Global Security Staff

Global Security draws on a staff with remarkable breadth and depth of scientific capability, professionals who have made their marks in nuclear engineering, astrophysics, statistics, computer modeling, risk assessment, detector development, and many more areas.

Program areas:

Recent Achievements & Research Breakthroughs

Improved Detection of Hazards

One of the gravest threats the United States and its allies face is the acquisition of nuclear weapons or other weapons of mass destruction by terrorists or rogue nations.

LANL provides technologies and expertise that systematically strengthen the capability to detect and interdict illicit trafficking of nuclear and other radioactive materials across international borders. Deployment of radiation detection instrumentation at border crossings, rail crossings, airports, and post offices is part of this effort.

Aboard Mars Mission

Three LANL technologies are aboard the Mars Science Laboratory mission’s Curiosity rover. 

Los Alamos radioisotope batteries are providing power and heat to Curiosity and are driving the vehicle’s 10 scientific instruments. One technology, known as ChemCam, is mounted on the rover’s mast and will use extremely powerful pulses of light to vaporize pinhead-sized areas of the martian surface to provide scientists with crucial information about the composition of Mars surface materials. 

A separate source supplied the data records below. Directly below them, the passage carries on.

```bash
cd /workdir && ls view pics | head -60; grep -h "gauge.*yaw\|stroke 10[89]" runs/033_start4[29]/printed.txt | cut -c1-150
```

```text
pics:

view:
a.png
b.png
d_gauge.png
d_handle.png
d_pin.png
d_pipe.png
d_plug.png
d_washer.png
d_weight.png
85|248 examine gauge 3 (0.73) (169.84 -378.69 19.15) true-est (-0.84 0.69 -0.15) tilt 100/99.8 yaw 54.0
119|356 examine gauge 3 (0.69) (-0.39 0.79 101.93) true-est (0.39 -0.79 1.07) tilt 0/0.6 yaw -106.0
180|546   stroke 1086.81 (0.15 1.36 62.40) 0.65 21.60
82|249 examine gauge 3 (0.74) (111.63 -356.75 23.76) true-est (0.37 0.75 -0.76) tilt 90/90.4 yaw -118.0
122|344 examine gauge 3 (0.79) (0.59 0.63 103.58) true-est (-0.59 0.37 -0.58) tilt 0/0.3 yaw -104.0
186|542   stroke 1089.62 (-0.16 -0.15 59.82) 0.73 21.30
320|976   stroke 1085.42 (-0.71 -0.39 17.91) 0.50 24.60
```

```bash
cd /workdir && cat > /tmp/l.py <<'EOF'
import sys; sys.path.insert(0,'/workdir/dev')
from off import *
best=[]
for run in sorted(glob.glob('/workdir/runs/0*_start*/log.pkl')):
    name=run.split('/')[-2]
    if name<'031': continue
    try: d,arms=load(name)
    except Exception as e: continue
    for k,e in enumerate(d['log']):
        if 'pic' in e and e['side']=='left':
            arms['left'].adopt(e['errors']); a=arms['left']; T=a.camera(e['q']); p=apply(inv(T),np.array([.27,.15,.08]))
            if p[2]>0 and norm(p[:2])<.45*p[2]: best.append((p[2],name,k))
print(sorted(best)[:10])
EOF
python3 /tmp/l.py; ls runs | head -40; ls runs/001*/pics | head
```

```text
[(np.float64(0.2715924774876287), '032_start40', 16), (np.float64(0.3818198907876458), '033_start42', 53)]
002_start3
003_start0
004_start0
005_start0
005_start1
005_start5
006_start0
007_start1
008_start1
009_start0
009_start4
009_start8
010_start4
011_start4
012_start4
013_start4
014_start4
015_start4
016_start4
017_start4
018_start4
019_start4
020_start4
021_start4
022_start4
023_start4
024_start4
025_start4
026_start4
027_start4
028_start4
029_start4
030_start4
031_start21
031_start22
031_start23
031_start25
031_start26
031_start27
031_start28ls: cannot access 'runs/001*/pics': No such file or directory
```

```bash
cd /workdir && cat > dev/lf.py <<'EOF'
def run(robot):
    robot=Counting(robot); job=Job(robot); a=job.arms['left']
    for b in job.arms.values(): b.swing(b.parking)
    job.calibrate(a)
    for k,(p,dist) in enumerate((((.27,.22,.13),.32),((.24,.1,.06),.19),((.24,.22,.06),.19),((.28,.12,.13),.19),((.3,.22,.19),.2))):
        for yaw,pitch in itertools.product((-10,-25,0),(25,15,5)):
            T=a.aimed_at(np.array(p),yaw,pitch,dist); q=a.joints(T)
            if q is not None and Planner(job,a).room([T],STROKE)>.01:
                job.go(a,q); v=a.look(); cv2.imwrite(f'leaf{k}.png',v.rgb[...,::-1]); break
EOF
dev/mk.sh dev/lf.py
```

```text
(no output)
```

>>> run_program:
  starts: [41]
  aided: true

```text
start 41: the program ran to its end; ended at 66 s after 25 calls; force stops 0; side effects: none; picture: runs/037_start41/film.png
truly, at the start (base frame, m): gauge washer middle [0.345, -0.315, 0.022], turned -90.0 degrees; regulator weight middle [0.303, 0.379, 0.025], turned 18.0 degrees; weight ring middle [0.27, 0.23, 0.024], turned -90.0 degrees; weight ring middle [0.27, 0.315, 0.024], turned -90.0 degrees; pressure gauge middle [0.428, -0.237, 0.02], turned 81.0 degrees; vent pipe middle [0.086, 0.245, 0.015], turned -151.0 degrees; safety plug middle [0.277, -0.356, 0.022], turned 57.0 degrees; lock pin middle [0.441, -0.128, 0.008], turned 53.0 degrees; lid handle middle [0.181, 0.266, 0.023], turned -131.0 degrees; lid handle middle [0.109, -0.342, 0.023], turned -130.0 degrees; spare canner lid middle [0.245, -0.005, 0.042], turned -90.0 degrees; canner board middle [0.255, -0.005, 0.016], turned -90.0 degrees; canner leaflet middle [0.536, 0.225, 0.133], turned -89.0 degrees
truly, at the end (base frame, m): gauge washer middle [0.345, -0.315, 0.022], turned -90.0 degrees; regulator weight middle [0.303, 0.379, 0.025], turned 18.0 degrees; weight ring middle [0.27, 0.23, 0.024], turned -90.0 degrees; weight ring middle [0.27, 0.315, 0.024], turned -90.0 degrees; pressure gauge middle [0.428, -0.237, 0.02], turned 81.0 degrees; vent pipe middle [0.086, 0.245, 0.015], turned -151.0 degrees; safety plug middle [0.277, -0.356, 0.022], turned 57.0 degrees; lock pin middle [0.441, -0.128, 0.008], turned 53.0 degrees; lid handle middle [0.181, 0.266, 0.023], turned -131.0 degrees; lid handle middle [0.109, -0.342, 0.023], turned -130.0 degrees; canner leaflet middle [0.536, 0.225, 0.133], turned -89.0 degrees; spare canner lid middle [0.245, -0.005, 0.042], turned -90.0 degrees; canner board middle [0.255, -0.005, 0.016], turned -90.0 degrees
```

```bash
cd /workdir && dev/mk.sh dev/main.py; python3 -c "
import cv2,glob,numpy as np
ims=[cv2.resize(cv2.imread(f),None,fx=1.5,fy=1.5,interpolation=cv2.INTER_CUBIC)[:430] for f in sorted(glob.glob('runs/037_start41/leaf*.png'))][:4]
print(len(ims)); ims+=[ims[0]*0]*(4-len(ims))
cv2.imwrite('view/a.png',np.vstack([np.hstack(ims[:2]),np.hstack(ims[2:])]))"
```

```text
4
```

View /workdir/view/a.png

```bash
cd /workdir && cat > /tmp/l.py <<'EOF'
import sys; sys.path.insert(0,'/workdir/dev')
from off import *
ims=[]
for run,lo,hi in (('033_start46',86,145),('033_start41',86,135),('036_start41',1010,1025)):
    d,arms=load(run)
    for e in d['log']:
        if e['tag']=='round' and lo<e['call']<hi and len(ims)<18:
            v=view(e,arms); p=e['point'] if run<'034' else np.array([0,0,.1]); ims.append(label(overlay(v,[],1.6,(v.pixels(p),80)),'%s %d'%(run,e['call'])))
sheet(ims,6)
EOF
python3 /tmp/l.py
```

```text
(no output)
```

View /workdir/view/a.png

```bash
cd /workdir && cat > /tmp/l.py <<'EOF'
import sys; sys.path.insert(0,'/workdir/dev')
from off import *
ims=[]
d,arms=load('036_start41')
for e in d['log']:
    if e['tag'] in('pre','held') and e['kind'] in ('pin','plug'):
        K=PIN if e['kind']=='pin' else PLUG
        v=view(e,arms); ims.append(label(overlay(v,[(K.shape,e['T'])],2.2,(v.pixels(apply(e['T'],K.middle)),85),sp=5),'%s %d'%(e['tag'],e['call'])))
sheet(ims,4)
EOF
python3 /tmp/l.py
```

Another LANL technology, CheMin, is designed to use x-ray diffraction to determine the composition of samples that are collected and dropped into a funnel on the rover. 

Treaty Verification

LANL provides continuous treaty verification support, including support for the New Strategic Arms Reduction Treaty (START) and the Comprehensive Nuclear Test Ban Treaty.

Reducing Proliferation Threats with IAEA

LANL’s expertise in nuclear materials technologies has played a significant role in mitigating proliferation in multiple areas. The expertise spans more than 40 years of direct support to the International Atomic Energy Agency (IAEA), including the development of nearly every nuclear materials assay technology, training for every IAEA inspector, and more than 50 ongoing safeguards technology development projects. 

Converting Weapons-Grade Plutonium for Use in Nuclear Power

LANL continues to employ Advanced Recovery and Integrated Extraction System (ARIES) technologies to convert weapons-grade plutonium to blended mixed oxides for use in commercial nuclear power reactors.

Defeating Threats to the Navy

LANL successfully tested a new high-current electron injector, a device that can be scaled up to produce the electrons needed to build a high-power-free-electron laser prototype for the U.S. Office of Naval Research. Operating at the speed of light, the free-electron laser will protect the U.S. Navy’s fleet of the future by defeating multiple incoming missiles in different maritime environments with a high-power beam of wavelength-tunable light.

Minimizing Global Radiological Hazards

The Air Force Technical Applications Center acknowledged a LANL technical team for its outstanding technical analysis of radiological samples and consequence management support following the earthquake- and tsunami-induced damage to the Fukushima Daiichi nuclear power plant. The results were critical in helping the United States and Japan determine options for minimizing the impact of radiological hazards on the global population and environment.